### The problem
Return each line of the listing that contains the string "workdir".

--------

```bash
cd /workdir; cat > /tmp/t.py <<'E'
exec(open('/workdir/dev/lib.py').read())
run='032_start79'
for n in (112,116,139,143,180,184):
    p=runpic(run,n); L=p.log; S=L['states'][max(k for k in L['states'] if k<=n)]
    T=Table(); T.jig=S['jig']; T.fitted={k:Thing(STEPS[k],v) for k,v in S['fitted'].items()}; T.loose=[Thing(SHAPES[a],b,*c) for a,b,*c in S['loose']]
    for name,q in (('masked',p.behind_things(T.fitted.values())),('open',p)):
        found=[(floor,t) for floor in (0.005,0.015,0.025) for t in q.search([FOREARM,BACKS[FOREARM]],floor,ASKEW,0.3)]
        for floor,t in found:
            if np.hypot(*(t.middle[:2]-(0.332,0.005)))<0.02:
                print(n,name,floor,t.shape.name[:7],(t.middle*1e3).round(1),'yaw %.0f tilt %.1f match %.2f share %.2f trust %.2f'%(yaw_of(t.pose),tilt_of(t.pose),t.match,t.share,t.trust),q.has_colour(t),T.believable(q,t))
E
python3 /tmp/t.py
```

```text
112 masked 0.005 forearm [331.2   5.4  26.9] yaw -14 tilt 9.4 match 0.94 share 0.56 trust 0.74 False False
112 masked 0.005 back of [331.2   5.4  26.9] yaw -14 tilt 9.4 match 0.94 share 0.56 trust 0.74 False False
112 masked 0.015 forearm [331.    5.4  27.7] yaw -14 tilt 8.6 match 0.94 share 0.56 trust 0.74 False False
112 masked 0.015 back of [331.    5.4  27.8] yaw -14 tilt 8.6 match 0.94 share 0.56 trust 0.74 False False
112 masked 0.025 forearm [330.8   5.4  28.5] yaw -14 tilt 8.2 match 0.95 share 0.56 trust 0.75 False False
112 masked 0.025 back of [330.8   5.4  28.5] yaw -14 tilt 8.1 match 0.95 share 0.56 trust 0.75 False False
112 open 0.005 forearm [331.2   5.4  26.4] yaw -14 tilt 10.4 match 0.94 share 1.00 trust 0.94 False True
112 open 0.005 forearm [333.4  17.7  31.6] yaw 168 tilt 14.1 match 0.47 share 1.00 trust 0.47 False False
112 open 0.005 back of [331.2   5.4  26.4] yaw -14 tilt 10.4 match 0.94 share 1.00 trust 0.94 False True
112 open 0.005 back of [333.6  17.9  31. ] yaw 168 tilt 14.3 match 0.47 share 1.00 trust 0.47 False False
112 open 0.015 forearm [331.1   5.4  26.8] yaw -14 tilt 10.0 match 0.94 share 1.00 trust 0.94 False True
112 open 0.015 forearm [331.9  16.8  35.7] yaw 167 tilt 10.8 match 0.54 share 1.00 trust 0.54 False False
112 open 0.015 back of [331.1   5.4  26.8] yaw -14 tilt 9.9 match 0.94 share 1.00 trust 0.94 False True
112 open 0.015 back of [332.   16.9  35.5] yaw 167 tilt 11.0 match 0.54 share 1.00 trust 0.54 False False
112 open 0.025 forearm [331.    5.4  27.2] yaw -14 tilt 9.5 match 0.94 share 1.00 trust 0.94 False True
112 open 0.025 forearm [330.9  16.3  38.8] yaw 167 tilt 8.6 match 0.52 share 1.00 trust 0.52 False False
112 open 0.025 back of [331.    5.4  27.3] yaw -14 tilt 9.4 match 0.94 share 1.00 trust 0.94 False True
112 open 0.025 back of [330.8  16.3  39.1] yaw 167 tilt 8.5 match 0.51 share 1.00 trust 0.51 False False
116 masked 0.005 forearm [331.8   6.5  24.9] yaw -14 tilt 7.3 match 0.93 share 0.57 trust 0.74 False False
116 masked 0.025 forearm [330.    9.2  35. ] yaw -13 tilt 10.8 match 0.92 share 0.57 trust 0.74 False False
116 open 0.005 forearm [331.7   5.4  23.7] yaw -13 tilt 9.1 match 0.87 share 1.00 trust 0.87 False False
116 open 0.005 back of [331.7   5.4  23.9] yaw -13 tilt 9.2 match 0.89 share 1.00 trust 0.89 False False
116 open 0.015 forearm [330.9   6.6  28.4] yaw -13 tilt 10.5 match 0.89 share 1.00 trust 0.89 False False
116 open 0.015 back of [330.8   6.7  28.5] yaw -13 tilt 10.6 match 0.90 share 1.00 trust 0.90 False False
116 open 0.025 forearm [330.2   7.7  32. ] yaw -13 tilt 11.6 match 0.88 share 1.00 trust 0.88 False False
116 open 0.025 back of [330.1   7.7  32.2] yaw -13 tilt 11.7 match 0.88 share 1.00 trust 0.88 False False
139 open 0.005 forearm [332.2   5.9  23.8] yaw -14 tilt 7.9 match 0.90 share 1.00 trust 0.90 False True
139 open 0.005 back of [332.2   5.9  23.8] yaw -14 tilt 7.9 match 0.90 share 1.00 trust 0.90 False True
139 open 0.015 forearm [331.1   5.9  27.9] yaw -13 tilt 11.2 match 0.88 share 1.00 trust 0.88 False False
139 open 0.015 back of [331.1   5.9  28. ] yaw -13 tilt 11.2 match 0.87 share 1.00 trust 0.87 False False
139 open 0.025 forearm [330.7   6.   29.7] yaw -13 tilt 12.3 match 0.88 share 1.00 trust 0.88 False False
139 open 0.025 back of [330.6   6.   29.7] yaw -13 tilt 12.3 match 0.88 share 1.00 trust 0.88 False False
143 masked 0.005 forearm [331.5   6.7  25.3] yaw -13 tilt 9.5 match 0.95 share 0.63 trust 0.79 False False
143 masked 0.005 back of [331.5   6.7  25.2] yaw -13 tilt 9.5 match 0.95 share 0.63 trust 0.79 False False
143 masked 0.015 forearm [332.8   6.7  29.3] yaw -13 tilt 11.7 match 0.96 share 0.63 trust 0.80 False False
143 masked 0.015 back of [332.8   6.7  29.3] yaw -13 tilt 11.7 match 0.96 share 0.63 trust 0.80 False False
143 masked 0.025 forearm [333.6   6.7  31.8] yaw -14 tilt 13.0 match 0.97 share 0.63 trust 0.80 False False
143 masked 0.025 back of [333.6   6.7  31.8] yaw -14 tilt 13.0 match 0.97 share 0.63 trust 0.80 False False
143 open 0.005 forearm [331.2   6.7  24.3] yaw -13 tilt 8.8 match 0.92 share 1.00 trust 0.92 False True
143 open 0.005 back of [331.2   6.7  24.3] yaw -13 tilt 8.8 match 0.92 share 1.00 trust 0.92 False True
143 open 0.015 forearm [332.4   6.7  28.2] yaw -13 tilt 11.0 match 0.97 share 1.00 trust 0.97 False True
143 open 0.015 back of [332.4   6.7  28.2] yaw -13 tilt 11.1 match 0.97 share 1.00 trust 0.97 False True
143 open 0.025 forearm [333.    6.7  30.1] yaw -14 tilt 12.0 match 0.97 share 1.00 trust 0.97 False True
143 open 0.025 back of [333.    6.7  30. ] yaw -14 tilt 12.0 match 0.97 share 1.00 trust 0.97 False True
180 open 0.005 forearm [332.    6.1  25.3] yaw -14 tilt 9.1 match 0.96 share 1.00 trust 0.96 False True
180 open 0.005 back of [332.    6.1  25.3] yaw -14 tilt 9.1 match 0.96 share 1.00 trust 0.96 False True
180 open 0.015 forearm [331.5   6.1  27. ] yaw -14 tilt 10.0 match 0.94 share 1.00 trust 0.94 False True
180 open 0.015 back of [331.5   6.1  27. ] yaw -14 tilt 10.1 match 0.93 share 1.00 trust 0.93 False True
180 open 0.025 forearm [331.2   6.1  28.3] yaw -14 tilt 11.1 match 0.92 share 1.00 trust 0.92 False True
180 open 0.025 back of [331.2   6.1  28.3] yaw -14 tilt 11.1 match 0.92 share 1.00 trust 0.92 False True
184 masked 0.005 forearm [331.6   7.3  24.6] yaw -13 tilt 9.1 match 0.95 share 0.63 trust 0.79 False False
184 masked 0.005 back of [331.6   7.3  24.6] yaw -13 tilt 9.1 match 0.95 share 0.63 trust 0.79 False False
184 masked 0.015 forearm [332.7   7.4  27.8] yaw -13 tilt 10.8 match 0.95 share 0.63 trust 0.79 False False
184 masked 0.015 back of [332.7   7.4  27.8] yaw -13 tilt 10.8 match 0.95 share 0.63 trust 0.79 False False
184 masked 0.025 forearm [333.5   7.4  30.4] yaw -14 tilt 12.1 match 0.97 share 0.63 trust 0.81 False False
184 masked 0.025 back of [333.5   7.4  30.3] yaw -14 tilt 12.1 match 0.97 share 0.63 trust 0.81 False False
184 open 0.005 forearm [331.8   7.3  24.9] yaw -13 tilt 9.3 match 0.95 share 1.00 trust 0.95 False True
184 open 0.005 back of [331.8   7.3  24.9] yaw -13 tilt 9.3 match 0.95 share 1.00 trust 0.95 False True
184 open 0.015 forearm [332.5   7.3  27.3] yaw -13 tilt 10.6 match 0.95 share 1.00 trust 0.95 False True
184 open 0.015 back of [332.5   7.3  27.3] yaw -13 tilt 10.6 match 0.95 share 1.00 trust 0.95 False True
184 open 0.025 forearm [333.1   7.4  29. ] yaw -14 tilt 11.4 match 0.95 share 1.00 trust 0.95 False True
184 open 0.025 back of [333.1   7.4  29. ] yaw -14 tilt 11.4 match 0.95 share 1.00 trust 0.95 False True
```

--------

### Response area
cd /workdir; cat > /tmp/t.py <<'E'
exec(open('/workdir/dev/lib.py').read())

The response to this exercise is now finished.